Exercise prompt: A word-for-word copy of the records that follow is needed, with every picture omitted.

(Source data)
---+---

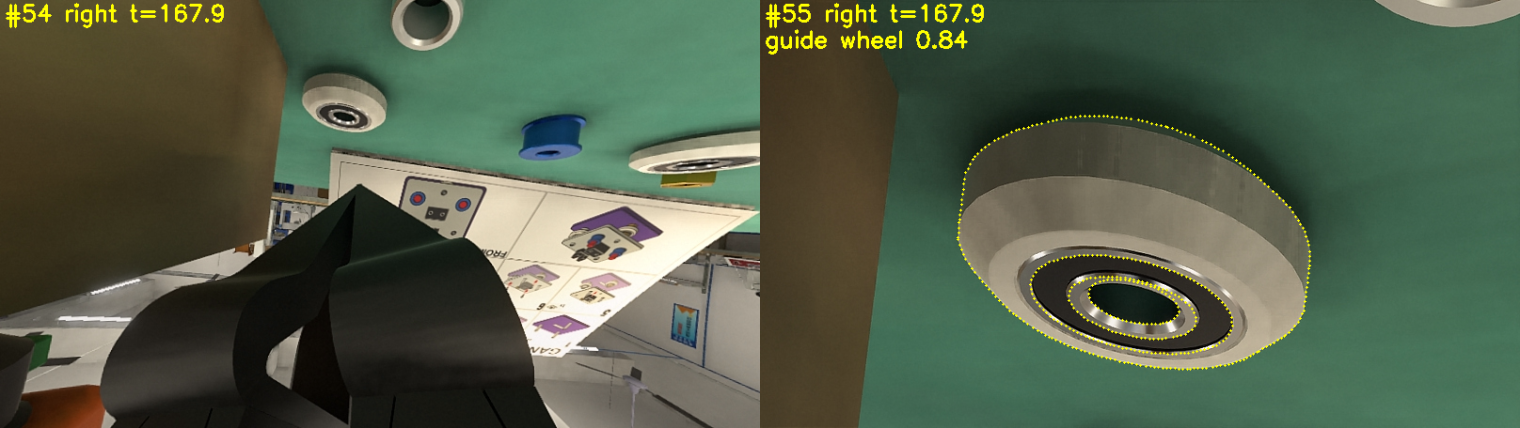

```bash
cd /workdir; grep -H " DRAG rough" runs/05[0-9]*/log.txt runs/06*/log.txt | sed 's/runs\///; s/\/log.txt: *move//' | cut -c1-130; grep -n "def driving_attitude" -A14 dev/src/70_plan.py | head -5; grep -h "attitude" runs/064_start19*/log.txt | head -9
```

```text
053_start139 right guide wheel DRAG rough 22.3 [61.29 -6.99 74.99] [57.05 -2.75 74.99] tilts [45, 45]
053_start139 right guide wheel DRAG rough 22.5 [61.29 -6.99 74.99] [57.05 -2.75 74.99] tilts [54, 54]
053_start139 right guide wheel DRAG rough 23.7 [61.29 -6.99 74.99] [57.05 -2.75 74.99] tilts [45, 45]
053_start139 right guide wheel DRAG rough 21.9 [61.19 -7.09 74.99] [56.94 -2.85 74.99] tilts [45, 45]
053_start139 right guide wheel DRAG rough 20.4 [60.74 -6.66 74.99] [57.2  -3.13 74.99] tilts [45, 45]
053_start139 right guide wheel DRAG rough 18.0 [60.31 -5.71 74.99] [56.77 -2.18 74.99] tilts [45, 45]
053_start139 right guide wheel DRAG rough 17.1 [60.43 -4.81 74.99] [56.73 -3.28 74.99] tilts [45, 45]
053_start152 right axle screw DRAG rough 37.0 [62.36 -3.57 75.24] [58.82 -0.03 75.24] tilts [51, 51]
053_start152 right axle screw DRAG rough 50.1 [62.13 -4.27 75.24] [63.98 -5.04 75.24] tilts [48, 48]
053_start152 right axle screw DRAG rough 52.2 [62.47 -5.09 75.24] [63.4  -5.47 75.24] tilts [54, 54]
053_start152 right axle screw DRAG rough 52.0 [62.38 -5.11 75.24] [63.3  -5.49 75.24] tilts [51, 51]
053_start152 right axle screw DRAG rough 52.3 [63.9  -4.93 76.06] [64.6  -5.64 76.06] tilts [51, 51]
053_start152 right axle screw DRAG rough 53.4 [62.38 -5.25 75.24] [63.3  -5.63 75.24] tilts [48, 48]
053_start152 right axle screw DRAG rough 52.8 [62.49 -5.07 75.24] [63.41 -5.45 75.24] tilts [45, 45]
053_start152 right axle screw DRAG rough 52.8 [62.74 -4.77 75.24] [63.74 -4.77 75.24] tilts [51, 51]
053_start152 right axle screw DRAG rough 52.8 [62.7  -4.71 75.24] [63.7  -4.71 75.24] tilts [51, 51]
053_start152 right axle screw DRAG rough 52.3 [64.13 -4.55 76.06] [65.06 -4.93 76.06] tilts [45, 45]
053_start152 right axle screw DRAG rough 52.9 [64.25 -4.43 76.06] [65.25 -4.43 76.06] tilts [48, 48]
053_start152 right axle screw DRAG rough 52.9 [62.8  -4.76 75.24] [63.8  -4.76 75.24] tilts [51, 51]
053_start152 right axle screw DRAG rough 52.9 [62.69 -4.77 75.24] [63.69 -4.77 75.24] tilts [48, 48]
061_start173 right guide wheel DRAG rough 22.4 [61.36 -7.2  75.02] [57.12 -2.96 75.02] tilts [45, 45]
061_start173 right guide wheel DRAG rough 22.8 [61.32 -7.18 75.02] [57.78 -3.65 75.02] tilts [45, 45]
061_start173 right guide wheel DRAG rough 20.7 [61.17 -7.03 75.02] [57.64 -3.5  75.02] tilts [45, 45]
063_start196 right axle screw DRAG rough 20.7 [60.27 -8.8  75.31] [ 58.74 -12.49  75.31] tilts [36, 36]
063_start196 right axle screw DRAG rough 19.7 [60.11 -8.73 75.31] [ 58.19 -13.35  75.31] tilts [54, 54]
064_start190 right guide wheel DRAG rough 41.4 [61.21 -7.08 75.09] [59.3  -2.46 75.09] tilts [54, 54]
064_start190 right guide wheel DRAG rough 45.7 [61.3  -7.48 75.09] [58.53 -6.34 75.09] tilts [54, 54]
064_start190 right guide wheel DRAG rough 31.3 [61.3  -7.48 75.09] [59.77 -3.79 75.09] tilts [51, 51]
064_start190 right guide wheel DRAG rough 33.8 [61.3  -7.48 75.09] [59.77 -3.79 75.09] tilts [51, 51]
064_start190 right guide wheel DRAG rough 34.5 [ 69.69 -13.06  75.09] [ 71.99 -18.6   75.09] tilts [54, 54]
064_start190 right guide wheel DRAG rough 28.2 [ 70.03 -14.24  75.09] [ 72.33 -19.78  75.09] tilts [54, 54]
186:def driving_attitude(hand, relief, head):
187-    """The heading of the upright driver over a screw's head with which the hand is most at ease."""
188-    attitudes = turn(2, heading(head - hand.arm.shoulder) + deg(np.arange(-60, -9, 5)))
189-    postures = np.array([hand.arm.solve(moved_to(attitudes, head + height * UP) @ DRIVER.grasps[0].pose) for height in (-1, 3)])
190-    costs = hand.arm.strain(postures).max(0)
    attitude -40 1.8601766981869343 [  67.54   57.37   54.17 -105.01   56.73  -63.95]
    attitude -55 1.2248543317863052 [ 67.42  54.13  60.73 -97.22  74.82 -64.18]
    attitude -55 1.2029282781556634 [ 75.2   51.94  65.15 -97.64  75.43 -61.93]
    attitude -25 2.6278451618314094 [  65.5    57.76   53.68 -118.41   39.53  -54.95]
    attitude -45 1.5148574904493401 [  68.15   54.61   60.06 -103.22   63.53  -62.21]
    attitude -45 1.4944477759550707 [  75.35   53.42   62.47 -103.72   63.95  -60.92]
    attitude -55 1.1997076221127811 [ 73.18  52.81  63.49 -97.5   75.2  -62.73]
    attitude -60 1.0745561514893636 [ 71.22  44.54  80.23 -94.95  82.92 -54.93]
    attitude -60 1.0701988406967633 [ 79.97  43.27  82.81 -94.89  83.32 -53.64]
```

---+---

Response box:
```bash
cd /workdir; grep -H " DRAG rough" runs/05[0-9]*/log.txt runs/06*/log.txt | sed 's/runs\///; s/\/log.txt: *move//' | cut -c1-130; grep -n "def driving_attitude" -A14 dev/src/70_plan.py | head -5; grep -h "attitude" runs/064_start19*/log.txt | head -9
```

```text
053_start139 right guide wheel DRAG rough 22.3 [61.29 -6.99 74.99] [57.05 -2.75 74.99] tilts [45, 45]
053_start139 right guide wheel DRAG rough 22.5 [61.29 -6.99 74.99] [57.05 -2.75 74.99] tilts [54, 54]
053_start139 right guide wheel DRAG rough 23.7 [61.29 -6.99 74.99] [57.05 -2.75 74.99] tilts [45, 45]
053_start139 right guide wheel DRAG rough 21.9 [61.19 -7.09 74.99] [56.94 -2.85 74.99] tilts [45, 45]
053_start139 right guide wheel DRAG rough 20.4 [60.74 -6.66 74.99] [57.2  -3.13 74.99] tilts [45, 45]
053_start139 right guide wheel DRAG rough 18.0 [60.31 -5.71 74.99] [56.77 -2.18 74.99] tilts [45, 45]
053_start139 right guide wheel DRAG rough 17.1 [60.43 -4.81 74.99] [56.73 -3.28 74.99] tilts [45, 45]
053_start152 right axle screw DRAG rough 37.0 [62.36 -3.57 75.24] [58.82 -0.03 75.24] tilts [51, 51]
053_start152 right axle screw DRAG rough 50.1 [62.13 -4.27 75.24] [63.98 -5.04 75.24] tilts [48, 48]
053_start152 right axle screw DRAG rough 52.2 [62.47 -5.09 75.24] [63.4  -5.47 75.24] tilts [54, 54]
053_start152 right axle screw DRAG rough 52.0 [62.38 -5.11 75.24] [63.3  -5.49 75.24] tilts [51, 51]
053_start152 right axle screw DRAG rough 52.3 [63.9  -4.93 76.06] [64.6  -5.64 76.06] tilts [51, 51]
053_start152 right axle screw DRAG rough 53.4 [62.38 -5.25 75.24] [63.3  -5.63 75.24] tilts [48, 48]
053_start152 right axle screw DRAG rough 52.8 [62.49 -5.07 75.24] [63.41 -5.45 75.24] tilts [45, 45]
053_start152 right axle screw DRAG rough 52.8 [62.74 -4.77 75.24] [63.74 -4.77 75.24] tilts [51, 51]
053_start152 right axle screw DRAG rough 52.8 [62.7  -4.71 75.24] [63.7  -4.71 75.24] tilts [51, 51]
053_start152 right axle screw DRAG rough 52.3 [64.13 -4.55 76.06] [65.06 -4.93 76.06] tilts [45, 45]
053_start152 right axle screw DRAG rough 52.9 [64.25 -4.43 76.06] [65.25 -4.43 76.06] tilts [48, 48]
053_start152 right axle screw DRAG rough 52.9 [62.8  -4.76 75.24] [63.8  -4.76 75.24] tilts [51, 51]
053_start152 right axle screw DRAG rough 52.9 [62.69 -4.77 75.24] [63.69 -4.77 75.24] tilts [48, 48]
061_start173 right guide wheel DRAG rough 22.4 [61.36 -7.2  75.02] [57.12 -2.96 75.02] tilts [45, 45]
061_start173 right guide wheel DRAG rough 22.8 [61.32 -7.18 75.02] [57.78 -3.65 75.02] tilts [45, 45]
061_start173 right guide wheel DRAG rough 20.7 [61.17 -7.03 75.02] [57.64 -3.5  75.02] tilts [45, 45]
063_start196 right axle screw DRAG rough 20.7 [60.27 -8.8  75.31] [ 58.74 -12.49  75.31] tilts [36, 36]
063_start196 right axle screw DRAG rough 19.7 [60.11 -8.73 75.31] [ 58.19 -13.35  75.31] tilts [54, 54]
064_start190 right guide wheel DRAG rough 41.4 [61.21 -7.08 75.09] [59.3  -2.46 75.09] tilts [54, 54]
064_start190 right guide wheel DRAG rough 45.7 [61.3  -7.48 75.09] [58.53 -6.34 75.09] tilts [54, 54]
064_start190 right guide wheel DRAG rough 31.3 [61.3  -7.48 75.09] [59.77 -3.79 75.09] tilts [51, 51]
064_start190 right guide wheel DRAG rough 33.8 [61.3  -7.48 75.09] [59.77 -3.79 75.09] tilts [51, 51]
064_start190 right guide wheel DRAG rough 34.5 [ 69.69 -13.06  75.09] [ 71.99 -18.6   75.09] tilts [54, 54]
064_start190 right guide wheel DRAG rough 28.2 [ 70.03 -14.24  75.09] [ 72.33 -19.78  75.09] tilts [54, 54]
186:def driving_attitude(hand, relief, head):
187-    """The heading of the upright driver over a screw's head with which the hand is most at ease."""
188-    attitudes = turn(2, heading(head - hand.arm.shoulder) + deg(np.arange(-60, -9, 5)))
189-    postures = np.array([hand.arm.solve(moved_to(attitudes, head + height * UP) @ DRIVER.grasps[0].pose) for height in (-1, 3)])
190-    costs = hand.arm.strain(postures).max(0)
    attitude -40 1.8601766981869343 [  67.54   57.37   54.17 -105.01   56.73  -63.95]
    attitude -55 1.2248543317863052 [ 67.42  54.13  60.73 -97.22  74.82 -64.18]
    attitude -55 1.2029282781556634 [ 75.2   51.94  65.15 -97.64  75.43 -61.93]
    attitude -25 2.6278451618314094 [  65.5    57.76   53.68 -118.41   39.53  -54.95]
    attitude -45 1.5148574904493401 [  68.15   54.61   60.06 -103.22   63.53  -62.21]
    attitude -45 1.4944477759550707 [  75.35   53.42   62.47 -103.72   63.95  -60.92]
    attitude -55 1.1997076221127811 [ 73.18  52.81  63.49 -97.5   75.2  -62.73]
    attitude -60 1.0745561514893636 [ 71.22  44.54  80.23 -94.95  82.92 -54.93]
    attitude -60 1.0701988406967633 [ 79.97  43.27  82.81 -94.89  83.32 -53.64]
```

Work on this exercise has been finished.